Jessica Alba brings fighting skills to ‘Trigger Warning’

Jessica Alba holds an unusual spot for an actor.

A showbiz veteran at 43, she is also, from her side job starting a company that distributed diapers, a billionaire.

“Trigger Warning,” which streams globally on Netflix Friday, marks a return to her action-packed roots.

As Parker, Alba is ex-Special Forces. She returns to her hometown following the sudden death of her father and inherits his bar. All too soon, as a gang seizes control, Parker goes from stealth attacks until a showdown becomes inevitable.

“Trigger” has been in development for years. Only when Alba stepped down from running her Honest Company to take a seat on the board, did production proceed.

“It was a bit of a process because it was so far from what you see on screen today,” she began in a Zoom interview. “This genre is pretty male dominant and a lot of times you see characters that are a male fantasy version of a woman, which doesn’t feel very relatable to women.

“I wanted a really gritty, raw, cool action movie that was like a throwback action movie. But one where women can be totally like Parker.  I love Parker, I can see myself in Parker.

“My feeling is she’s my friend or my neighbor. My sister.”

As executive producer Alba saw the script rewritten by a woman and hired Indonesian director Mouly Surya in her English language debut.

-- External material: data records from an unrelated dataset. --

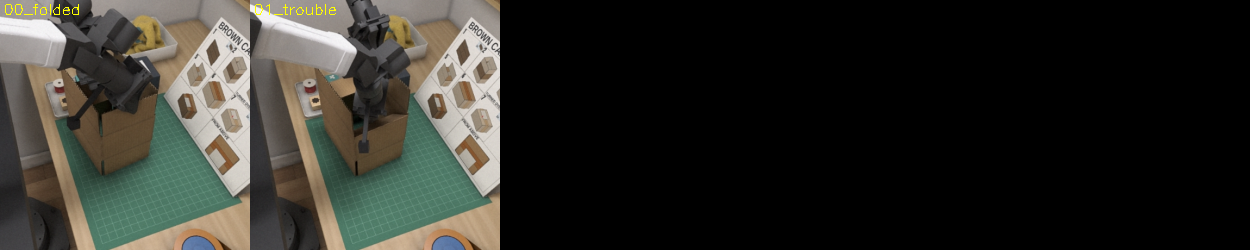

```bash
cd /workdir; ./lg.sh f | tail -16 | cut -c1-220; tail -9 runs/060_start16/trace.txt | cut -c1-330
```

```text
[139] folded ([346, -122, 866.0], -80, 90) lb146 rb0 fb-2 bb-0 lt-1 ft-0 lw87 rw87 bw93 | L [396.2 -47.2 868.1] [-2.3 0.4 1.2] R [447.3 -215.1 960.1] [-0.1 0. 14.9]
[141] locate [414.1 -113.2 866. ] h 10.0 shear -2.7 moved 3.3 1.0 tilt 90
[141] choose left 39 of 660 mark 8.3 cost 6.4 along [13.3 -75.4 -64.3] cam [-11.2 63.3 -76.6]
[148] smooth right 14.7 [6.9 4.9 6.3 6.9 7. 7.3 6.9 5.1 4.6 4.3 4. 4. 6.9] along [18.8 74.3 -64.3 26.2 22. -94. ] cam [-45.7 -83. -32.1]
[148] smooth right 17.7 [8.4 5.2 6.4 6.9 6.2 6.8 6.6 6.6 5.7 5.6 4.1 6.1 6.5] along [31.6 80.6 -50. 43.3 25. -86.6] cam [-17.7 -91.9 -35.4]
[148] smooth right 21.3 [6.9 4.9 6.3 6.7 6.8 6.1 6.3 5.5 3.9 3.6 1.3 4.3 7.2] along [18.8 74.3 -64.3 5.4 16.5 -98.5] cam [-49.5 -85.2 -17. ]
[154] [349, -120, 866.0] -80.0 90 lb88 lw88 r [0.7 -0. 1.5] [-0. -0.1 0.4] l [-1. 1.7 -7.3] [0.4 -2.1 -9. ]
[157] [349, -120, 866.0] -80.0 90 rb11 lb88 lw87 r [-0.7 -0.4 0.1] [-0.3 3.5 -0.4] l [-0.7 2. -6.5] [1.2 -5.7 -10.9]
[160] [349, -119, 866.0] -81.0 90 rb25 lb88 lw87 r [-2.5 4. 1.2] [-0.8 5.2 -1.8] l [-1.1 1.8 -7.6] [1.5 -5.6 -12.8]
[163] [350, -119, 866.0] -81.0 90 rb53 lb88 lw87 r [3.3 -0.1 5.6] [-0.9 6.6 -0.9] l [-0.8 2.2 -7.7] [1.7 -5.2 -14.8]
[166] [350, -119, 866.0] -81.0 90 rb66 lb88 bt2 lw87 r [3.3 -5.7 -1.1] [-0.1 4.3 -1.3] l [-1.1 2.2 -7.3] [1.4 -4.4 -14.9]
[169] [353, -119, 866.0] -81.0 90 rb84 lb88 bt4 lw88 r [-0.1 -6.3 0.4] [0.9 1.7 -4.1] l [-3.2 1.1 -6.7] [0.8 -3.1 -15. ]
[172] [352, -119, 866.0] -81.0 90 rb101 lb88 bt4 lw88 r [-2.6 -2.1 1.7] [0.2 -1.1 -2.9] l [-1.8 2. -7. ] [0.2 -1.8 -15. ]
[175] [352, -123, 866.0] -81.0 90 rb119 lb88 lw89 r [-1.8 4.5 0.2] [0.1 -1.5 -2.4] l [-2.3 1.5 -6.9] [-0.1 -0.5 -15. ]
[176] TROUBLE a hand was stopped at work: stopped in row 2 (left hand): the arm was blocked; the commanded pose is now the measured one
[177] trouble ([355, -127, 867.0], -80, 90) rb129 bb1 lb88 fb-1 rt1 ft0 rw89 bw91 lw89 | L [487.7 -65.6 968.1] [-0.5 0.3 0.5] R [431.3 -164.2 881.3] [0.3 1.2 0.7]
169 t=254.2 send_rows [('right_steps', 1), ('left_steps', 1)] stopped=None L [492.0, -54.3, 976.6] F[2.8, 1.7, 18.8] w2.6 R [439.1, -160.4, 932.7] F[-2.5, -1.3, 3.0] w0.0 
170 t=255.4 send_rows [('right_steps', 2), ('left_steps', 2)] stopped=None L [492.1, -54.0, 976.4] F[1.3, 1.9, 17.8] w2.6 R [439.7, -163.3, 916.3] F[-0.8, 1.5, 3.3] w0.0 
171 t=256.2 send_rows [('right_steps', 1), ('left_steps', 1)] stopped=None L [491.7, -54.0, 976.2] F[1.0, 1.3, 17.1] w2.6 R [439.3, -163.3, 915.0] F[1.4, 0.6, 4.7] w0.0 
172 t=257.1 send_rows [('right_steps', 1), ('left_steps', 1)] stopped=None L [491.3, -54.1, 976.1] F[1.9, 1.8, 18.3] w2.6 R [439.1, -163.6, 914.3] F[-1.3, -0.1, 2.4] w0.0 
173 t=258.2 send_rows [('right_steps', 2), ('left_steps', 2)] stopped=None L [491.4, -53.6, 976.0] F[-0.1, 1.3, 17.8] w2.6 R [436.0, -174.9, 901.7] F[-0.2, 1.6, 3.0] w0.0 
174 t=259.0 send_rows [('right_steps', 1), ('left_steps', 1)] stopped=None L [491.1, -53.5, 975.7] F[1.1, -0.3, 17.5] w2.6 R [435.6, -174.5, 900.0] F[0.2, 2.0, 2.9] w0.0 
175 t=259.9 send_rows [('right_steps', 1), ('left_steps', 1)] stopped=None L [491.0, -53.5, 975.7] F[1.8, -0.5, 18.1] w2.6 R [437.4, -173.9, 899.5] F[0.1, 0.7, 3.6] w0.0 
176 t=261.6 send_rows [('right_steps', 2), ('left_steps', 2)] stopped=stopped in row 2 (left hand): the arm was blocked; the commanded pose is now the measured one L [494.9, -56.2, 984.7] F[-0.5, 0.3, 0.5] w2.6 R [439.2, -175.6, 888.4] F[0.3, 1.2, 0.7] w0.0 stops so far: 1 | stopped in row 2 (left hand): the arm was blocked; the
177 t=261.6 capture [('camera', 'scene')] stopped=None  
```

“Rather quickly, we pulled back a lot of the scenes that just felt unnecessary, weird or didn’t sit right,” she said. “We really wanted to lean more into the development of her motivation.

“Like, Why is she here? What is this movie really about? What is she fighting for?

“We’re creating how she would be this hero who comes out of nowhere. The men in this town never saw her coming. She can essentially fight for what’s right. And the good can, in the end, win. That’s always a hopeful story where a good guy can win.”

Alba knew “Trigger’ depended on her making it real.

“I started my career, really in this action genre, with a TV show called ‘Dark Angel’” – 2011 to ’15 – “and I trained for nearly two years before we even started shooting that show.

“So I got to take a lot of that foundation and that skill set and apply it to this movie.

“But I’d never done knife training and I got to learn how to fight with a knife. For me that made the hand to hand combat more realistic.

“That I could take out a big dude if I had a knife in hand, immobilize him with the knife as I was fighting.”